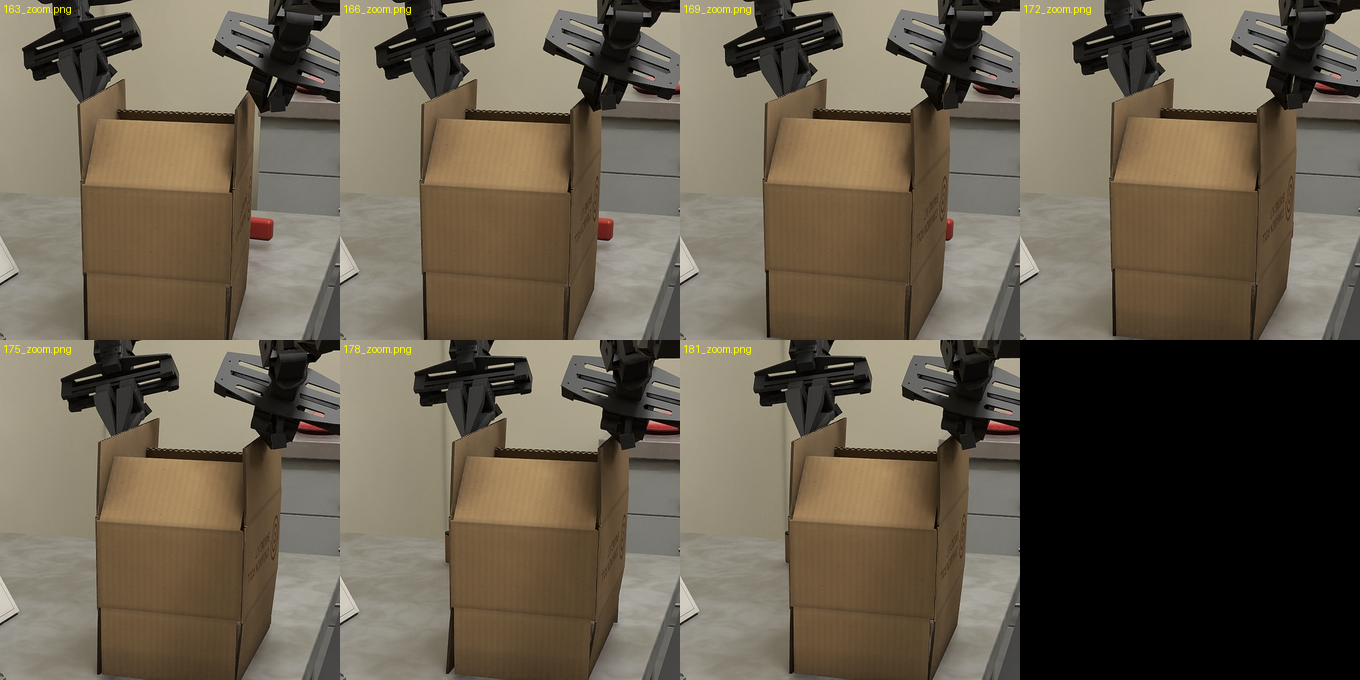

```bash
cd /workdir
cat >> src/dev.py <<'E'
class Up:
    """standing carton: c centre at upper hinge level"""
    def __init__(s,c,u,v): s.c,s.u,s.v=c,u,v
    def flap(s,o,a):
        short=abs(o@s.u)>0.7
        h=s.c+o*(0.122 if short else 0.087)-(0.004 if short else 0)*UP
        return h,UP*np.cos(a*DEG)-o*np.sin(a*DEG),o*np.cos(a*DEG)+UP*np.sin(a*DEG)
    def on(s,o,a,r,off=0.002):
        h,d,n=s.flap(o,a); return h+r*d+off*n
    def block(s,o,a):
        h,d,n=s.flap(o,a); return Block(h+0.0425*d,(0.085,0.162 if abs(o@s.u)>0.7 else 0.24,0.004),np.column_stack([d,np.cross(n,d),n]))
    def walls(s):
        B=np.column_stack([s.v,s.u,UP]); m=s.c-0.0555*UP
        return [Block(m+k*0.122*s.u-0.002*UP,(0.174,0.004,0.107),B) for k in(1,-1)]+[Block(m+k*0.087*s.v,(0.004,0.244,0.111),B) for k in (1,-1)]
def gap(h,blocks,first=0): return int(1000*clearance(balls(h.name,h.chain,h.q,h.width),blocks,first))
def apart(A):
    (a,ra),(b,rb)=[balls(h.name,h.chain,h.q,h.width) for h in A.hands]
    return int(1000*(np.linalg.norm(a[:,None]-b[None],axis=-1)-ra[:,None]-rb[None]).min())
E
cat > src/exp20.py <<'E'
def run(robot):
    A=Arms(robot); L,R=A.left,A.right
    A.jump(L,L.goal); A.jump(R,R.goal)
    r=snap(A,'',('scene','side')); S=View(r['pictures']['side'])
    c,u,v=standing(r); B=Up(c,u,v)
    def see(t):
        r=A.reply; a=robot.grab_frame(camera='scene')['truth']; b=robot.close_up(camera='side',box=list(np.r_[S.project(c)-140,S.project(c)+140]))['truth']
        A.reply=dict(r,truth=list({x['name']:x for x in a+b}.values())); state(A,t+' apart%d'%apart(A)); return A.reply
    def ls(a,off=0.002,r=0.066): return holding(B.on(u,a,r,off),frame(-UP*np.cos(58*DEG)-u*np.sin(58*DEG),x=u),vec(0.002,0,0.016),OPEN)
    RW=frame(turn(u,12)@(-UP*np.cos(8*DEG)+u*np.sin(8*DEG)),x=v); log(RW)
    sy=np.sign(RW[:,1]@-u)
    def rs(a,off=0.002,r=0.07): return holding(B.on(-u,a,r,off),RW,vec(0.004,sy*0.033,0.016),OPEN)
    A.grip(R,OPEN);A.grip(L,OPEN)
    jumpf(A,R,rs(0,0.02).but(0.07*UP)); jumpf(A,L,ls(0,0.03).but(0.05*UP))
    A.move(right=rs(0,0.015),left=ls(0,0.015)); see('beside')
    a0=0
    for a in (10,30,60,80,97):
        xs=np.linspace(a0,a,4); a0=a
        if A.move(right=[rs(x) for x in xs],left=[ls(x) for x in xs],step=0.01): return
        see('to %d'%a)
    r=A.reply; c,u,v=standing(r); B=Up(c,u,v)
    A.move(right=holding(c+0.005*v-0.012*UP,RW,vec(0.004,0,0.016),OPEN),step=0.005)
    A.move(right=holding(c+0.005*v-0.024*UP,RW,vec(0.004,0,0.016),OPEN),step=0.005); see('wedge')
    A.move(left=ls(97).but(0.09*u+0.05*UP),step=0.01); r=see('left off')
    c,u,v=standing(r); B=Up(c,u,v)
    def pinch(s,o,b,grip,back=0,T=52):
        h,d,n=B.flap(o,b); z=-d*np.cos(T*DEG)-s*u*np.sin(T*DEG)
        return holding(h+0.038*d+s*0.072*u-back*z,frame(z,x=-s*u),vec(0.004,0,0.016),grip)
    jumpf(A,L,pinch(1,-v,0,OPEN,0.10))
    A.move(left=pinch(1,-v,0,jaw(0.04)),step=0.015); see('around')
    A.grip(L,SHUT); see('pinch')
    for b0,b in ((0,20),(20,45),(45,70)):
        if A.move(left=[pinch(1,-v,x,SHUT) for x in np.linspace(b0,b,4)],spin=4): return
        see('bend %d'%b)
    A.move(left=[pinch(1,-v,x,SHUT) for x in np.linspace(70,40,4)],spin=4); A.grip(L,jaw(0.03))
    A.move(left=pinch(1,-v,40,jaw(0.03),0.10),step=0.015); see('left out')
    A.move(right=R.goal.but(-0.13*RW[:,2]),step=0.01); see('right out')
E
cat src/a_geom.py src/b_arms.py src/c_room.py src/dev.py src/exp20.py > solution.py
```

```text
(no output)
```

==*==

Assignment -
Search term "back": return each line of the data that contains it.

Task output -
    def pinch(s,o,b,grip,back=0,T=52):
        return holding(h+0.038*d+s*0.072*u-back*z,frame(z,x=-s*u),vec(0.004,0,0.016),grip)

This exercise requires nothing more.